En hoe gaan we dat dan allemaal financieren zullen de sceptici inbrengen. Dat kan gerealiseerd worden door een herziening van het belastingstelsel. Als we meer differentiatie aanbrengen in de belastingtarieven, meer belasting heffen op vervuilende en grondstofintensieve consumptie en minder op duurzame en biologische producten, dan doen we ook recht aan de aanslag op de aarde. Maar de grootste omvorming moet komen te liggen op de belasting op arbeid, die kan drastisch omlaag, waardoor arbeid goedkoper wordt. Hiermee wordt niet alleen de circulaire economie een push gegeven maar komt ook tegemoet aan de participatiesamenleving. Juist de kwalitatieve samenleving vraagt om meer dienstverlening, meer arbeidsintensieve handelingen en meer handen aan het bed.
Minder stress
Als arbeid goedkoper wordt houden we meer geld over. Voeg daarbij een basisinkomen voor iedereen waardoor de ingewikkelde wet- en regelgeving en het onnodig rondpompen van gelden wordt teruggedrongen dan heeft ook de overheid meer tijd om aan dienstverlening te besteden. Als we minder werken en binnen het gezin het aantal werkuren verminderen dan halen we de stress uit het systeem. En als we ons minder zorgen hoeven te maken over onze basisvoorzieningen zal de samenleving vanzelf meer relaxt worden. Naast algeheel welbevinden komt dit direct ten goede aan de volksgezondheid waardoor de kosten zullen dalen in plaats van stijgen vanwege de vergrijzing.

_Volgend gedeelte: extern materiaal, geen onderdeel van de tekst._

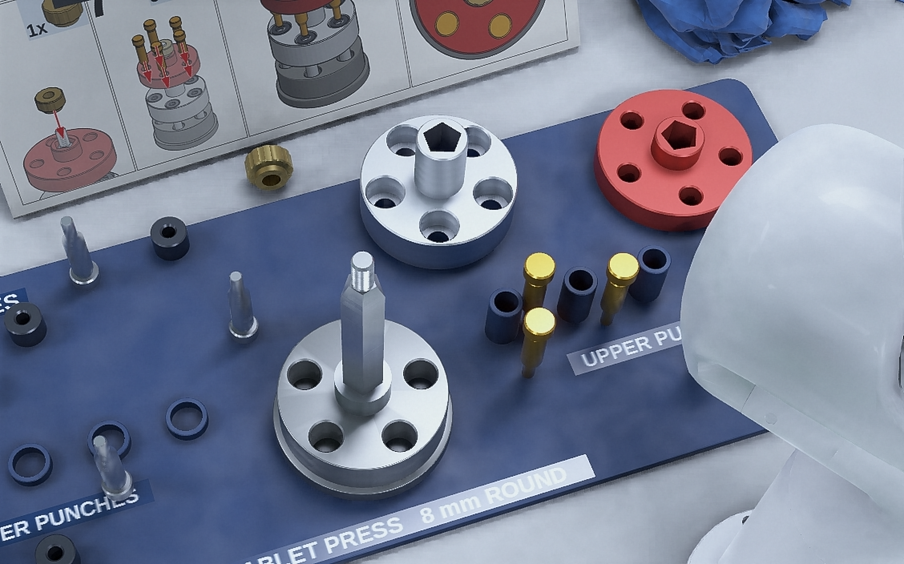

Het is allemaal niets nieuws, de ideeën zijn er al lang, we moeten alleen het lef hebben het in te voeren. Een kortere werkweek betekent dat we minder bang hoeven te zijn dat onze kinderen buiten het hek gezet worden omdat we niet in de gelegenheid waren ze op tijd op te halen en daarmee creëren we een win-win-win-situatie.